Dans tous les cas, la personne qui habitait avec le locataire, le liquidateur ou l’héritier n’est tenue, le cas échéant, au paiement des services qui se rattachent à la personne même du locataire que pour la portion des services qui ont été fournis du vivant de celui-ci. Par exemple, le bail – ou un contrat distinct de celui-ci – conclu par la personne décédée incluait deux repas par jour en salle à manger. Le coût facturé au locataire pour ce service de repas se chiffre à 600 $ par mois (en plus du loyer du logement). Le locataire décède le 15 septembre en soirée. La personne qui habitait avec le locataire, le liquidateur ou l’héritier n’est alors tenue qu’à la moitié du montant normalement facturé pour le service de repas, soit 300 $ ((600 $ / 30 jours) X 15 jours).

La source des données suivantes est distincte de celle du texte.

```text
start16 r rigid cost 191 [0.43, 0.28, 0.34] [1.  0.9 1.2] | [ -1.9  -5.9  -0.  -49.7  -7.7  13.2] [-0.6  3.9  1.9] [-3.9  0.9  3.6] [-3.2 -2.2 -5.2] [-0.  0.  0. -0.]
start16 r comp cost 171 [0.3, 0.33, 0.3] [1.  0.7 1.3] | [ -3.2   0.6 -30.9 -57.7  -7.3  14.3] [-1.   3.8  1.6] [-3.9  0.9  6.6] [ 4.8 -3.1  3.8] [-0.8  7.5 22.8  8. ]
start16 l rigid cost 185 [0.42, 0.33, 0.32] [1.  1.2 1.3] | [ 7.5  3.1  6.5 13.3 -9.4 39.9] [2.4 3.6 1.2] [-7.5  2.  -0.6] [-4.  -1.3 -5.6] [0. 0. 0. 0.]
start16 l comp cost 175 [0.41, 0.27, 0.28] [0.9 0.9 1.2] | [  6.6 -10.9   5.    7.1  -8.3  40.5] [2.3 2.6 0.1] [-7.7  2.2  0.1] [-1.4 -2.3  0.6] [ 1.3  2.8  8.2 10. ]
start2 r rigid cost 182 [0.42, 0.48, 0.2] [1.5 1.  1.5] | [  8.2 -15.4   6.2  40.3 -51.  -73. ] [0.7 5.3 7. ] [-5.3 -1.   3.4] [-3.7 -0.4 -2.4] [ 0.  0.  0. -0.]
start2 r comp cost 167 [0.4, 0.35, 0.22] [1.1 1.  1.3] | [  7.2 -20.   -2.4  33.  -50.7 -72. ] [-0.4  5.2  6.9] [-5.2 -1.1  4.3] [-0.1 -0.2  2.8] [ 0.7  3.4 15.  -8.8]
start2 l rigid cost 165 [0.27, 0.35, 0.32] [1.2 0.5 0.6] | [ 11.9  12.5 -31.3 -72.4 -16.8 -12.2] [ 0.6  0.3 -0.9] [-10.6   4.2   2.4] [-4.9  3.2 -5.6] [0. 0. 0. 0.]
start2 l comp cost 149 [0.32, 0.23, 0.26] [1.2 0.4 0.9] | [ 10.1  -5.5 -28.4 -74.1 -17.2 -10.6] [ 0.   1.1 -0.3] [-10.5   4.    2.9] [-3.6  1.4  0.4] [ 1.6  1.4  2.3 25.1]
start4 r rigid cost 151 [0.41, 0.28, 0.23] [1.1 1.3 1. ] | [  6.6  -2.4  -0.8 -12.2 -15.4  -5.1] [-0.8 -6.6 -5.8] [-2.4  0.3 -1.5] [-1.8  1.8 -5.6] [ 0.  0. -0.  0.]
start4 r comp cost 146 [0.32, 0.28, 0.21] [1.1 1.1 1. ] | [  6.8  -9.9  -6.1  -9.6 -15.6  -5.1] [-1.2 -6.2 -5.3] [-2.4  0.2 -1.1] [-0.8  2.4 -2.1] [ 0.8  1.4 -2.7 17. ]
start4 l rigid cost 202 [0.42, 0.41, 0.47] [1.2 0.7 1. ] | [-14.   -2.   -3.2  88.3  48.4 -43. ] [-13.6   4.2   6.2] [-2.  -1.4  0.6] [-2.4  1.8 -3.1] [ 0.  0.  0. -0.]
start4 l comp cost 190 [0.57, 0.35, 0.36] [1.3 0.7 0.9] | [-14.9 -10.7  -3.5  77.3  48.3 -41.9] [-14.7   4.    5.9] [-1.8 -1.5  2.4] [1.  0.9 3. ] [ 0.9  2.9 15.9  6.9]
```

Logement impropre à l’habitation

Le cas d’un logement impropre à l’habitation peut également donner lieu à la résiliation de plein droit du bail, soit lors de la délivrance du logement ou en cours de bail C.c.Q., art. 1914 à 1916).

Déguerpissement ou abandon du logement par le locataire 

En cas de déguerpissement du locataireOn entend par déguerpissement le fait pour le locataire de quitter son logement en emportant ses effets mobiliers, le locateur peut mettre fin au bail sans avoir à entreprendre un recours devant le Tribunal (C.c.Q., art. 1975). Le locateur pourra également résilier le bail, sans autre motif, lorsque le logement est impropre à l’habitation et que le locataire l’a abandonné sans en aviser le locateur (C.c.Q., art. 1975).

La perte du logement 

La destruction du logement, par exemple à la suite d’un incendie ou d’une catastrophe naturelle, met fin au bail, celui-ci étant devenu sans objet. Pour justifier la résiliation la destruction du logement doit être totale ou, à tout le moins, substantielle.